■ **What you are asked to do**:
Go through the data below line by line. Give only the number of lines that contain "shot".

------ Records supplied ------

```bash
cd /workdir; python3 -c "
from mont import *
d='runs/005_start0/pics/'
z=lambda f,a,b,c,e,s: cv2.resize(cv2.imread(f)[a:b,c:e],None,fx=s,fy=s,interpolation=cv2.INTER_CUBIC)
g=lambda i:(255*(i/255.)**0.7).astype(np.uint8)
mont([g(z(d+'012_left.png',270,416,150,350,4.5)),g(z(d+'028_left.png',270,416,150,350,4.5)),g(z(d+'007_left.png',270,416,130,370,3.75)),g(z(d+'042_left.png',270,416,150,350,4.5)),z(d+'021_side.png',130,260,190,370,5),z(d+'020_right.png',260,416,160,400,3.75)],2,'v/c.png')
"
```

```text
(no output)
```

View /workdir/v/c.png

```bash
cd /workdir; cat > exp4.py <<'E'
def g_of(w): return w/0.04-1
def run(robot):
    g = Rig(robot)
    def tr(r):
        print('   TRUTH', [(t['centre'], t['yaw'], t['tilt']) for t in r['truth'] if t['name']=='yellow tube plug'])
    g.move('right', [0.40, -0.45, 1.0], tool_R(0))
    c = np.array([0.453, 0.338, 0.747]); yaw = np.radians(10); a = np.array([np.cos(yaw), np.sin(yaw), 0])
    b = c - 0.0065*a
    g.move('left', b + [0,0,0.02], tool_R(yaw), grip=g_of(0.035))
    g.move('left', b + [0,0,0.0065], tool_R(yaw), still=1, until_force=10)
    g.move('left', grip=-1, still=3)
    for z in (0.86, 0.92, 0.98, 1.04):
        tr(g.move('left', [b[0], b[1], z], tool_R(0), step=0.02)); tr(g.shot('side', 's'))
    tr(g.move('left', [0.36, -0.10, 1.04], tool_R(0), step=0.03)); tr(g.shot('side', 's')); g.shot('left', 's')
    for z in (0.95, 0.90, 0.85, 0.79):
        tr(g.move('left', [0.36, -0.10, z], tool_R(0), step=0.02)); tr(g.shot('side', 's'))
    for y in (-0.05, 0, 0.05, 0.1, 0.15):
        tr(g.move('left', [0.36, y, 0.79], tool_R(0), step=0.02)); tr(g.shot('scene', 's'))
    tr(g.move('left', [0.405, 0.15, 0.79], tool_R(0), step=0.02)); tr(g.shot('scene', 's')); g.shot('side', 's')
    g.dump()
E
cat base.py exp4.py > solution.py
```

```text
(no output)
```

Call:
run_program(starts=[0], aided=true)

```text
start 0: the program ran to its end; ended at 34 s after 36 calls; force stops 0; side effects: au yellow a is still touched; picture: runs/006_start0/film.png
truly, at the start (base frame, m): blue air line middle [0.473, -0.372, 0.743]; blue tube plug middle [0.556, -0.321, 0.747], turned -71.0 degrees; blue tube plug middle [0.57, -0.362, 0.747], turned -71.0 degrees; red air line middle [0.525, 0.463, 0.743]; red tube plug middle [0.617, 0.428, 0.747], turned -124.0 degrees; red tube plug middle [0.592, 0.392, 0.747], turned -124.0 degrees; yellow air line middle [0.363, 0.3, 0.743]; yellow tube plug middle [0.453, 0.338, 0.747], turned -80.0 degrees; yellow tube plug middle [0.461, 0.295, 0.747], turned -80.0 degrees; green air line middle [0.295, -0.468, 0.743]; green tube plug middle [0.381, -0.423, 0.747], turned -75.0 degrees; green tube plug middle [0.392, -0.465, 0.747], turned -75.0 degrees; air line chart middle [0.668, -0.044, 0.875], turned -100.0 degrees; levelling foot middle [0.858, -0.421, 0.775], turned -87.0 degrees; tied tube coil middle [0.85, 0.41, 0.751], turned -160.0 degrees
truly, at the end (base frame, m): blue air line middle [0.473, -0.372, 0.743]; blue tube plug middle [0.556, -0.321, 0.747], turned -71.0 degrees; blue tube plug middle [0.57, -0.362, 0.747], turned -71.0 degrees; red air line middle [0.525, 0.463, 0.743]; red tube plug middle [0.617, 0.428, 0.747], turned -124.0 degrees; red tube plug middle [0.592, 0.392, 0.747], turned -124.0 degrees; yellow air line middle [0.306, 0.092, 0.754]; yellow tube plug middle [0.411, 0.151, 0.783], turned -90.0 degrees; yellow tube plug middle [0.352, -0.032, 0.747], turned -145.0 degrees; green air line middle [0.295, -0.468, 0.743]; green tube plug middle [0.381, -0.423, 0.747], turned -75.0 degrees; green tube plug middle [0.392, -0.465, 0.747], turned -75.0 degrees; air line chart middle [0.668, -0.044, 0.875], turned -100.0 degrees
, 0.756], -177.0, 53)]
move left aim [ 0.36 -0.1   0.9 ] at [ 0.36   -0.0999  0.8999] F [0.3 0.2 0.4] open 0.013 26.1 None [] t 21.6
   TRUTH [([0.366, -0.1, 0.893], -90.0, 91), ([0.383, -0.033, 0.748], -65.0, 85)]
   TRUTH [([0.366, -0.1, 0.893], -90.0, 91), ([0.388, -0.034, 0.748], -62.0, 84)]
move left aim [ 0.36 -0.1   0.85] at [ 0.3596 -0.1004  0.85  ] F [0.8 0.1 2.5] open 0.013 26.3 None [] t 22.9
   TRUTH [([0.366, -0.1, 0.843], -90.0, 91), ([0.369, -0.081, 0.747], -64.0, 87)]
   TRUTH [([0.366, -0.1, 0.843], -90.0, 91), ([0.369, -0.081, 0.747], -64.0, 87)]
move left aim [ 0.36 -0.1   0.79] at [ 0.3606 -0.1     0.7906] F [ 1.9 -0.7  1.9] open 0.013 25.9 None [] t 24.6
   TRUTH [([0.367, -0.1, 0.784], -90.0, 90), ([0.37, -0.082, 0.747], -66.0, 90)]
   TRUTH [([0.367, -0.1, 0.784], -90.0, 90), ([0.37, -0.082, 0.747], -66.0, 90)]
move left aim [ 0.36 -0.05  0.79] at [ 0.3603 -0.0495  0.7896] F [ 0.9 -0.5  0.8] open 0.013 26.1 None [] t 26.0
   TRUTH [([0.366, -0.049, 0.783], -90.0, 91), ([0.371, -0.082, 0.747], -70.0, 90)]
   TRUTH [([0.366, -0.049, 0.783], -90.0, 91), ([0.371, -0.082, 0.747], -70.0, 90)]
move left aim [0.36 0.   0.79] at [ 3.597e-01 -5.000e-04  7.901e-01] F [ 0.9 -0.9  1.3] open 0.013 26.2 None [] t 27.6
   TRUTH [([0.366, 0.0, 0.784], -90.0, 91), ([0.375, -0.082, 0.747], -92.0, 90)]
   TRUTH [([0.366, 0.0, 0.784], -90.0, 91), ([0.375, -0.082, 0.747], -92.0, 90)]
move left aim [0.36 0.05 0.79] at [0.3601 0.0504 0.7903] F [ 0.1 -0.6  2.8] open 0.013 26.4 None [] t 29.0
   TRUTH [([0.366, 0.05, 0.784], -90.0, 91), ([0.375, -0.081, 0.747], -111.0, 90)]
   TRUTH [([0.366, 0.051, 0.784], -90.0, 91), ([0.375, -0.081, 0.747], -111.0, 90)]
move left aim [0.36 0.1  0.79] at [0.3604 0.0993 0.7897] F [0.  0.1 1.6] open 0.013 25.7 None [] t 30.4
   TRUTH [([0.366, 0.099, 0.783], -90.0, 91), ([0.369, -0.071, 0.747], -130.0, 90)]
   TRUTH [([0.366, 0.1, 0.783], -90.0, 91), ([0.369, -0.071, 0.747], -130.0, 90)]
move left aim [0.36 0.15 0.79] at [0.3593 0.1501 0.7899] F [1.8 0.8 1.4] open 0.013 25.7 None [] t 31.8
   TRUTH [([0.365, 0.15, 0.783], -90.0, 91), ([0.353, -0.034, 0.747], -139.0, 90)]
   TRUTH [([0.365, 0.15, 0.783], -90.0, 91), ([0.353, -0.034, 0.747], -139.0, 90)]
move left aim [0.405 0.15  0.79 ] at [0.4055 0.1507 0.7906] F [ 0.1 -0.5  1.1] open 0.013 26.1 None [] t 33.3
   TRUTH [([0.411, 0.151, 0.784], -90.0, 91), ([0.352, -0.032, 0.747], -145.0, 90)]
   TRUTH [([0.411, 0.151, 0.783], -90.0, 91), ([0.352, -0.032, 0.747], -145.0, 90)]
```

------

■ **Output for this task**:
5